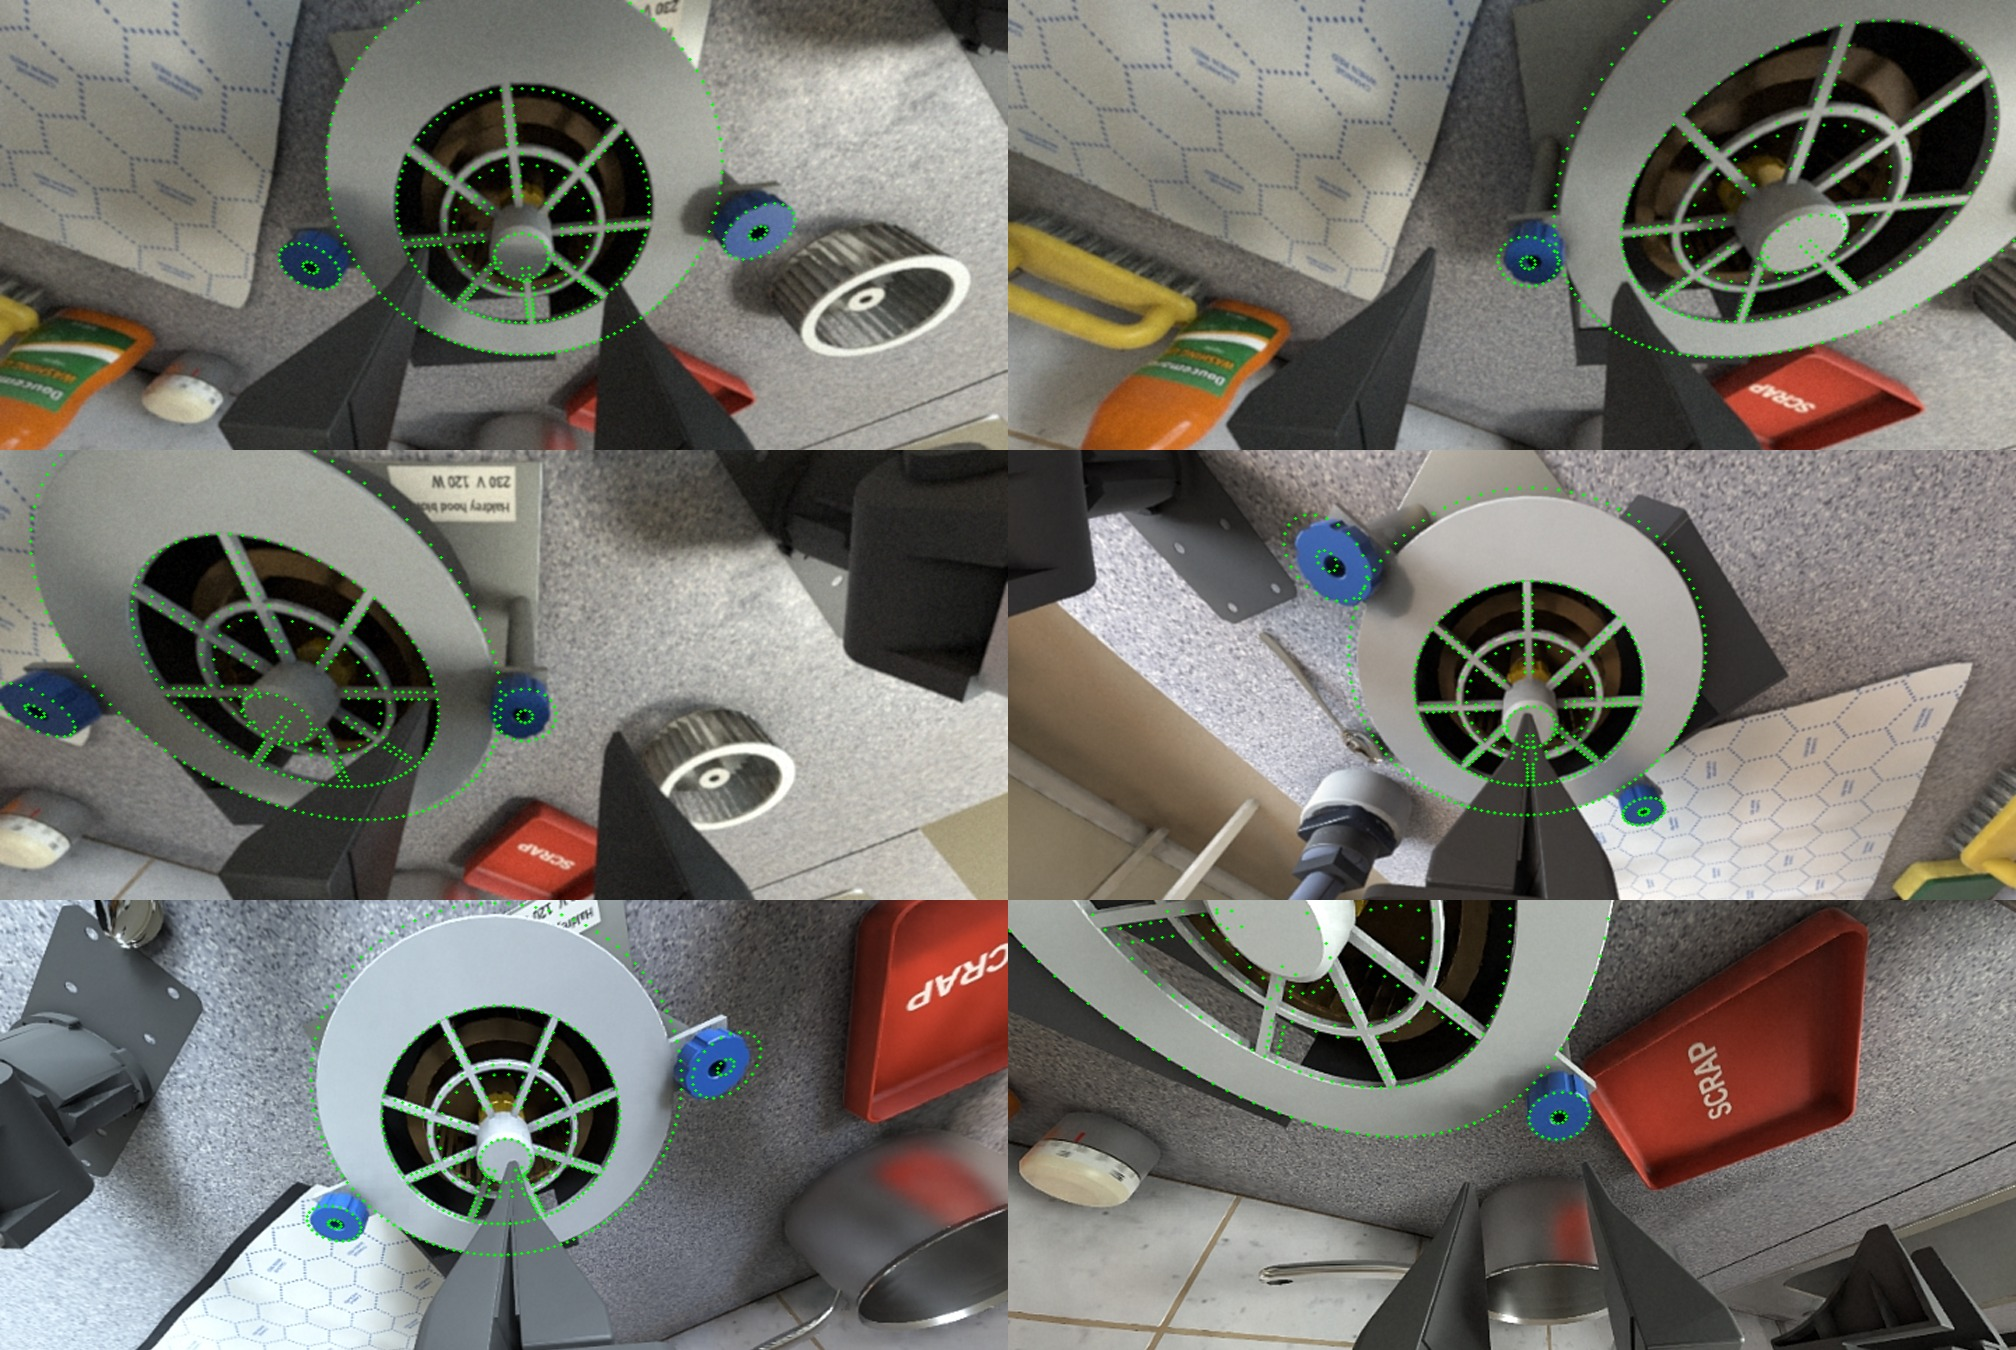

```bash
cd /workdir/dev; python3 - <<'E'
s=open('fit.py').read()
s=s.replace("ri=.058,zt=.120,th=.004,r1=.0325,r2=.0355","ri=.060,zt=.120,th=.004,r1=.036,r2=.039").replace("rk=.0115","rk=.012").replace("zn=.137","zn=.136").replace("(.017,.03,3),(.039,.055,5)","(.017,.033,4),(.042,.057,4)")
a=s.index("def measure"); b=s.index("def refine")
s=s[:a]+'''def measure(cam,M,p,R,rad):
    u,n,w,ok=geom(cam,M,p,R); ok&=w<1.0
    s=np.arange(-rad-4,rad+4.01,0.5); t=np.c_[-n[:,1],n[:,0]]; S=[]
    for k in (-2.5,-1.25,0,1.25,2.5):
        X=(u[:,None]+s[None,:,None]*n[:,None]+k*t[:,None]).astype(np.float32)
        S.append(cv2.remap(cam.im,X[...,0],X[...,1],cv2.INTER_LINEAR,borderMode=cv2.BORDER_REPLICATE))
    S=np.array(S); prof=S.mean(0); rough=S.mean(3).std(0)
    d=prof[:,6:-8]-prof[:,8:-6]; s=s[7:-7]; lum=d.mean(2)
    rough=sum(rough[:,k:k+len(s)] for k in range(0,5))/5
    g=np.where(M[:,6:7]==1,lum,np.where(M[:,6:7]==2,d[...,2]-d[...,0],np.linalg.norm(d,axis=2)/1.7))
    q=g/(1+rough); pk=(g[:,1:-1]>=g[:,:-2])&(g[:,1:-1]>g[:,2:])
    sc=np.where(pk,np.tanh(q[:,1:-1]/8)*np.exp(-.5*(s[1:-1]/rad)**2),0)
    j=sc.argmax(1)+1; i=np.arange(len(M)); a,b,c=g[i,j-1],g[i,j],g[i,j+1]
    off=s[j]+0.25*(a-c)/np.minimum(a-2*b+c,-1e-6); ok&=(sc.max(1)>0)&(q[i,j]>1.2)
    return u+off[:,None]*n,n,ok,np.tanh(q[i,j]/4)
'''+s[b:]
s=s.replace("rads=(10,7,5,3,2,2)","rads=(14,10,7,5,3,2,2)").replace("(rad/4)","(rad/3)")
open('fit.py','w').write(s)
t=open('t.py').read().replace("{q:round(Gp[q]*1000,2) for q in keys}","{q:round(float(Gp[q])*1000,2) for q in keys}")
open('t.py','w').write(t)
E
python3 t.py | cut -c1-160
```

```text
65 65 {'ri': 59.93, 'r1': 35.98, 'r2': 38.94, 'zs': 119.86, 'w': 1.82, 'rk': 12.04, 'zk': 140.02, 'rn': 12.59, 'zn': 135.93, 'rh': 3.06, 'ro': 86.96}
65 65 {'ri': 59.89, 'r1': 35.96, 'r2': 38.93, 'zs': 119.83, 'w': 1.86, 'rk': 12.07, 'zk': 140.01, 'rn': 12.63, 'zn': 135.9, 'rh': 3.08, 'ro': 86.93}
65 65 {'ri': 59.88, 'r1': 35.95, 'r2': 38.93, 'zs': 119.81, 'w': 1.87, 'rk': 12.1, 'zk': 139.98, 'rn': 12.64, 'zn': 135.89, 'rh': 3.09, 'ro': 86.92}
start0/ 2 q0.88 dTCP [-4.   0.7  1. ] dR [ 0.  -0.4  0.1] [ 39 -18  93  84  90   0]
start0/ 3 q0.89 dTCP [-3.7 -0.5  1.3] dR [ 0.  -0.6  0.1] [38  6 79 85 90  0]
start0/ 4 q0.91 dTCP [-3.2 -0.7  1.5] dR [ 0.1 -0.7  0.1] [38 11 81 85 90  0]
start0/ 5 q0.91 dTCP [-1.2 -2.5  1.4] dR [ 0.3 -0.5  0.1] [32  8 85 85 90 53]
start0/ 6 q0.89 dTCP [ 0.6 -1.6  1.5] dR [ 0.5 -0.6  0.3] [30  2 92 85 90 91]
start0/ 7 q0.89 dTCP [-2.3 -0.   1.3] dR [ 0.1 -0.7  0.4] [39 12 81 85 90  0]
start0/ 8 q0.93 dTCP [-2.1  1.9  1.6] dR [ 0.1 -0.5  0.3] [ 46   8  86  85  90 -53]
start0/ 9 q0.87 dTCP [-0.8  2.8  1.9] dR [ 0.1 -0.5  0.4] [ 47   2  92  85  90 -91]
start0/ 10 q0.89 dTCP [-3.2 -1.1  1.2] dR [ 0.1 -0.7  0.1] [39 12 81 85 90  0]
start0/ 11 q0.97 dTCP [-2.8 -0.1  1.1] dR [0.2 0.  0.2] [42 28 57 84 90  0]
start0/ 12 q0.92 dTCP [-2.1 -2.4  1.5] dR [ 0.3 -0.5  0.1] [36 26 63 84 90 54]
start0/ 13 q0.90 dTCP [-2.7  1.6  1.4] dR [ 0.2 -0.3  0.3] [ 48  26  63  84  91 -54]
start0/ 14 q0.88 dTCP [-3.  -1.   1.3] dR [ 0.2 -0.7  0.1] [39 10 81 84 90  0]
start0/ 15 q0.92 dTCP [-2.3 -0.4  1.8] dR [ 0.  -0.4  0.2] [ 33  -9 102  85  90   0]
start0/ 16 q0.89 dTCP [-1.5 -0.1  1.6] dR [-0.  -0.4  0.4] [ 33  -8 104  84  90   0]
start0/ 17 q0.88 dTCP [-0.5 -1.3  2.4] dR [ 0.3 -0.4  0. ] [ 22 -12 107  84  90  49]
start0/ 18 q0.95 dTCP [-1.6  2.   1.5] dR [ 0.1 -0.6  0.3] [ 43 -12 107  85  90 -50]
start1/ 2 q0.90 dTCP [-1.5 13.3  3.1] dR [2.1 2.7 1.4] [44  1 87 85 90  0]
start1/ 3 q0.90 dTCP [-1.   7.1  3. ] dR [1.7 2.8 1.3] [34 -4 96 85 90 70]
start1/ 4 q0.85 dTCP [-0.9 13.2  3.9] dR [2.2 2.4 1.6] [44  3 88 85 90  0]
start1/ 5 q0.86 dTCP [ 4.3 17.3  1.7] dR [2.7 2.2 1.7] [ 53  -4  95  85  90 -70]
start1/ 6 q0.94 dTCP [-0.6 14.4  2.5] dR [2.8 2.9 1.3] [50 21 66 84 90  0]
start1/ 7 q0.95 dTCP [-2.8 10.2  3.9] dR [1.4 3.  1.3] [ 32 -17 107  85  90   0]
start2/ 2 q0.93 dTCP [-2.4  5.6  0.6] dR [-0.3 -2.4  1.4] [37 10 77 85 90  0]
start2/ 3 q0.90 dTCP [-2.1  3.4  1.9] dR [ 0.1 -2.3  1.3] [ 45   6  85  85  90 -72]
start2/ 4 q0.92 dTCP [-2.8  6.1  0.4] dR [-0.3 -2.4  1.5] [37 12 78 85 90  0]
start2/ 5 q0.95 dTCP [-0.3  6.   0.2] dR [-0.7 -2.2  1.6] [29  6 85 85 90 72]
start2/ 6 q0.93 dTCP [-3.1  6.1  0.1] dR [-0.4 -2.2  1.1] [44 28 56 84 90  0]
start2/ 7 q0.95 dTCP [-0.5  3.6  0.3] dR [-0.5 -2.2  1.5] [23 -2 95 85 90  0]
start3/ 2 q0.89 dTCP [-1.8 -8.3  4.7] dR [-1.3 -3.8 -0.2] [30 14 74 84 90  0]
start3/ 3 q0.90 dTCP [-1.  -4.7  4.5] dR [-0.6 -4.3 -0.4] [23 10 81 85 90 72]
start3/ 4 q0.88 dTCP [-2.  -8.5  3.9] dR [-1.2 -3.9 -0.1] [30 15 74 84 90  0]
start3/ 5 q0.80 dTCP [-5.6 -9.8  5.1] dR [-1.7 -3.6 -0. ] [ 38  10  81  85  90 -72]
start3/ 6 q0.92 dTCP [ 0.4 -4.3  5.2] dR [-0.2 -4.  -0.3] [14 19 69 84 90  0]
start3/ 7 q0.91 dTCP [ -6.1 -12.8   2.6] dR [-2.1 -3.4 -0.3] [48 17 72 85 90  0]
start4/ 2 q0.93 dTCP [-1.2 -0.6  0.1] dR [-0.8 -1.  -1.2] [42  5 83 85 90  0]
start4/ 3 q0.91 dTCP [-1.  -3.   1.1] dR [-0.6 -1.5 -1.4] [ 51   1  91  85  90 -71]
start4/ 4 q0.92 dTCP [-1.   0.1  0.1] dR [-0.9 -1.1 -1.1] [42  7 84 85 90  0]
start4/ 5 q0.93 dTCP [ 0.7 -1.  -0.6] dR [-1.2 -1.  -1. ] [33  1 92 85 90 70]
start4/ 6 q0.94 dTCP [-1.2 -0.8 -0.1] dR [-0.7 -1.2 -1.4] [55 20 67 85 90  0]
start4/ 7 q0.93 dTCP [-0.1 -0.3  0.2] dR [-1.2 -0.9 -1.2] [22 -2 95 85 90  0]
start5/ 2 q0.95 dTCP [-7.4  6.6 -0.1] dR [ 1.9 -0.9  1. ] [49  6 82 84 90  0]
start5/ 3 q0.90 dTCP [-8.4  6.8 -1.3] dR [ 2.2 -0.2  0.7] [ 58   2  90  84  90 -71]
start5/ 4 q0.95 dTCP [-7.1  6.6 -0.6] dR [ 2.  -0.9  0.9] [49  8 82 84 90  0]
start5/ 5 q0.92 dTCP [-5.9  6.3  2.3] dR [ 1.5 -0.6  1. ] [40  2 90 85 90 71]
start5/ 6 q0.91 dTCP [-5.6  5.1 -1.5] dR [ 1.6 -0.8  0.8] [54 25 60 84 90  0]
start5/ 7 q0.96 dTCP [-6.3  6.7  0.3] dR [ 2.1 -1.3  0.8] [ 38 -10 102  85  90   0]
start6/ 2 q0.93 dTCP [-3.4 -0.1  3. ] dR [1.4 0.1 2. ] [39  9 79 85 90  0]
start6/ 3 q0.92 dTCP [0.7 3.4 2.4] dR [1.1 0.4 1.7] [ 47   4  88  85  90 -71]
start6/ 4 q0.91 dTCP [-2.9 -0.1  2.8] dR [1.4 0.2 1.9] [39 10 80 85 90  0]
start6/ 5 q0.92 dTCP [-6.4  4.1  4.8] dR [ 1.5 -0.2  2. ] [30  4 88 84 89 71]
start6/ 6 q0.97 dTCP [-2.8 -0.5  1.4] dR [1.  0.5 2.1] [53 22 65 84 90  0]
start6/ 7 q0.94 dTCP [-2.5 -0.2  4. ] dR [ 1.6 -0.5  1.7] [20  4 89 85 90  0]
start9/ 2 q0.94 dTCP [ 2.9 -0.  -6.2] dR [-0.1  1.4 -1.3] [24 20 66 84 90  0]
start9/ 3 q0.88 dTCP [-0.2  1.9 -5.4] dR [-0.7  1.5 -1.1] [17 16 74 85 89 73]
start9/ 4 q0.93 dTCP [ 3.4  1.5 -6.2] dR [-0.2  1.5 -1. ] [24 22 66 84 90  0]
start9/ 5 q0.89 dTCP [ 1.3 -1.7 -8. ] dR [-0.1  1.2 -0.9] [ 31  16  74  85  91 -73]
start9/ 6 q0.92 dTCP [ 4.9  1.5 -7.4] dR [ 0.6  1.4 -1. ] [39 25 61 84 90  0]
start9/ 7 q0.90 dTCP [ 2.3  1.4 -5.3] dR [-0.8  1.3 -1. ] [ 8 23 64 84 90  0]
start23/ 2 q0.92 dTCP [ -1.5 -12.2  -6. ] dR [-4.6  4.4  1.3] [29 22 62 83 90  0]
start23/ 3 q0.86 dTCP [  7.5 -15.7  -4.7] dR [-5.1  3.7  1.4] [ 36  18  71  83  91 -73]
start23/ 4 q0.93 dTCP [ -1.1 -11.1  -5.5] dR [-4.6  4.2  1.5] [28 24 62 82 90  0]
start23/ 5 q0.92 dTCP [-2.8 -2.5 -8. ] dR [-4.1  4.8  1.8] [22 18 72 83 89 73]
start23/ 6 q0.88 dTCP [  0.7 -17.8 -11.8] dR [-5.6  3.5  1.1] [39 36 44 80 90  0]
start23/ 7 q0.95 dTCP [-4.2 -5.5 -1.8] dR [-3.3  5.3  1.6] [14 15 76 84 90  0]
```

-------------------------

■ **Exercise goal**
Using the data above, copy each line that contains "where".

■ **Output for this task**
    g=np.where(M[:,6:7]==1,lum,np.where(M[:,6:7]==2,d[...,2]-d[...,0],np.linalg.norm(d,axis=2)/1.7))
    sc=np.where(pk,np.tanh(q[:,1:-1]/8)*np.exp(-.5*(s[1:-1]/rad)**2),0)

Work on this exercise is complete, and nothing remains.